August 22, 1914: Endurance vs. Germany at Madeira, an early skirmish in the war

–from “Hold Fast: Tom Crean with Shackleton’s Endurance 1914-1916” by David Hirzel–

Madeira welcomed them with her old familiar sunbaked splendor, red tile roofs against the bright green verge of a tropical forest. There was coal to be taken aboard, sweet water, fresh oranges and pineapples, new Madeira wine, and trouble with the Germans.

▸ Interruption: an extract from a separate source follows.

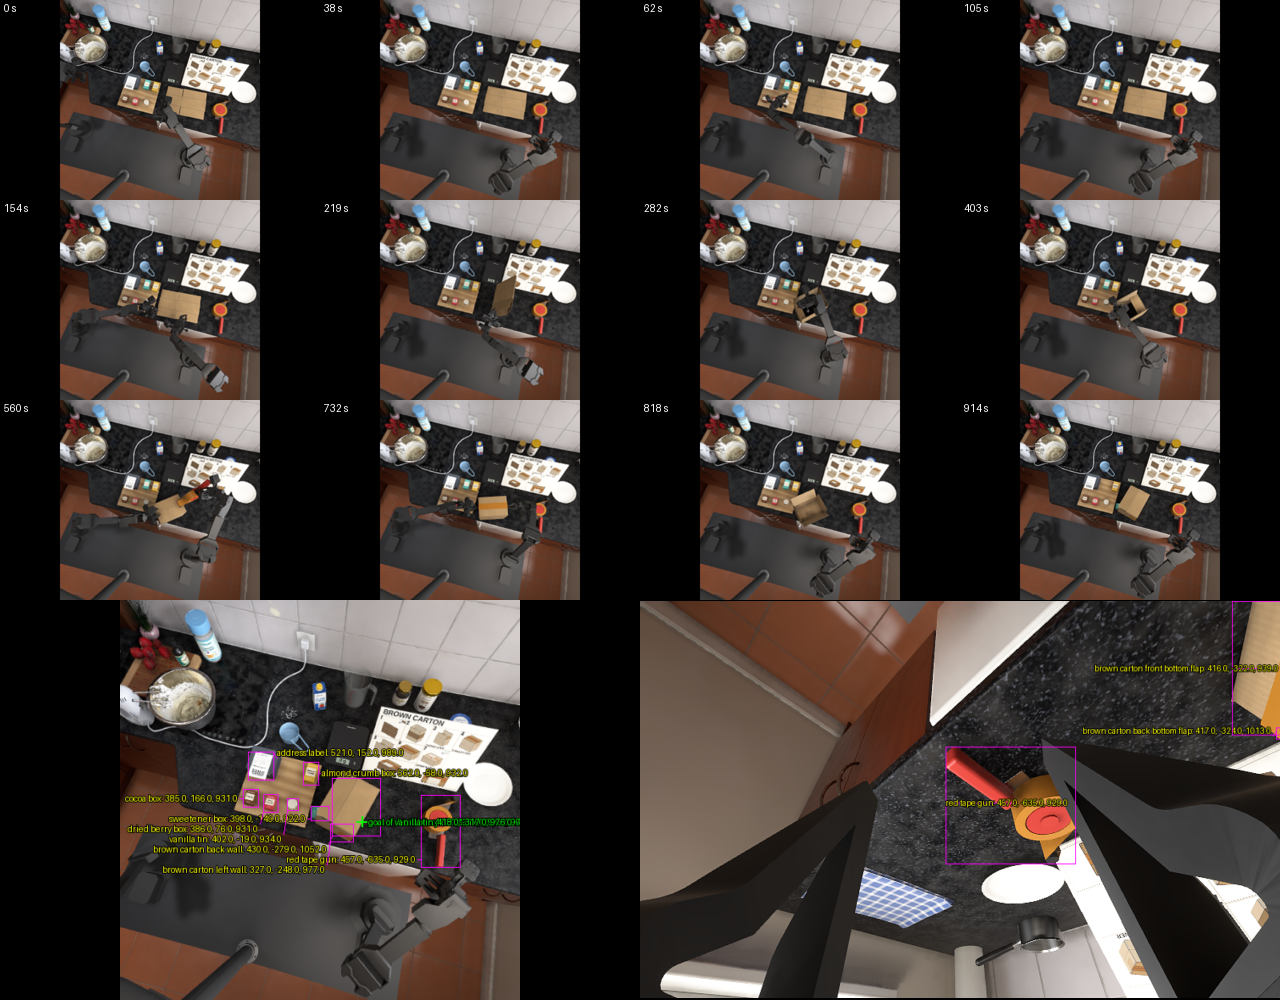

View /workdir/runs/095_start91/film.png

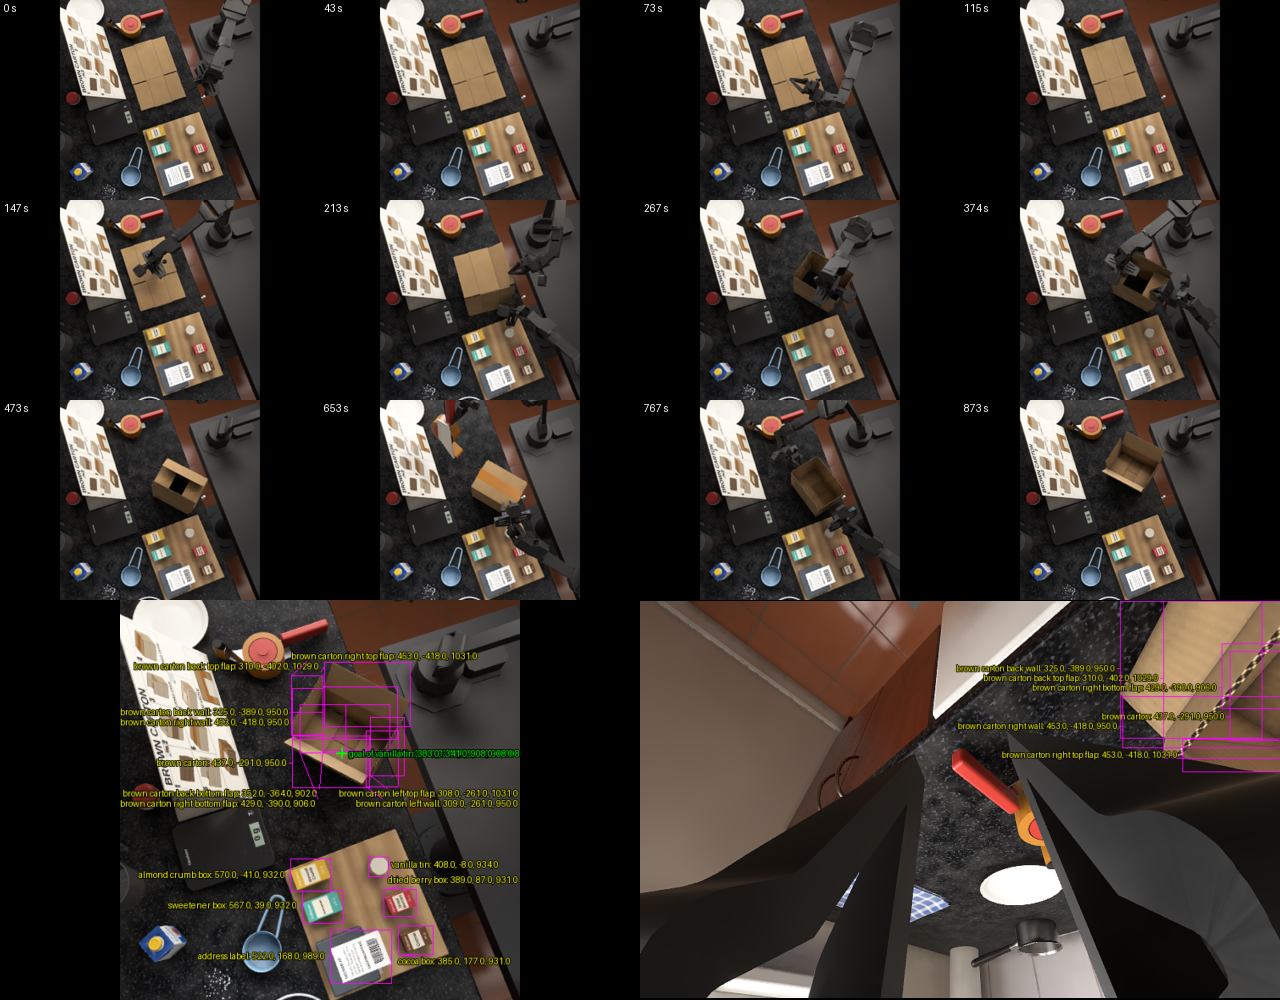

Funchal was still a neutral port. The harbormaster directed Endurance to take her place alongside a German merchantman, SS Hochfeld. The German ship was poorly secured. She broke her moorings in the night and swung round against the barquentine’s bow, fouling the British jibboom. Captain Worsley called for volunteers and with four men boarded the German. They met no real resistance, and made “prisoners” of the engineers and the carpenter to come repair the damage or suffer the outrage of an international incident in time of war. In a neutral port, there was nothing the Germans could do but suffer these indignities red-faced and hope for victory in the field. With the damage made good, they were sent back to their own ship followed by a barrage of hoots and catcalls from the Endurance. It was perhaps England’s first triumph of the war. Less noteworthy was the night the crew spent the night in jail, for having wrecked a café in a drunken spree.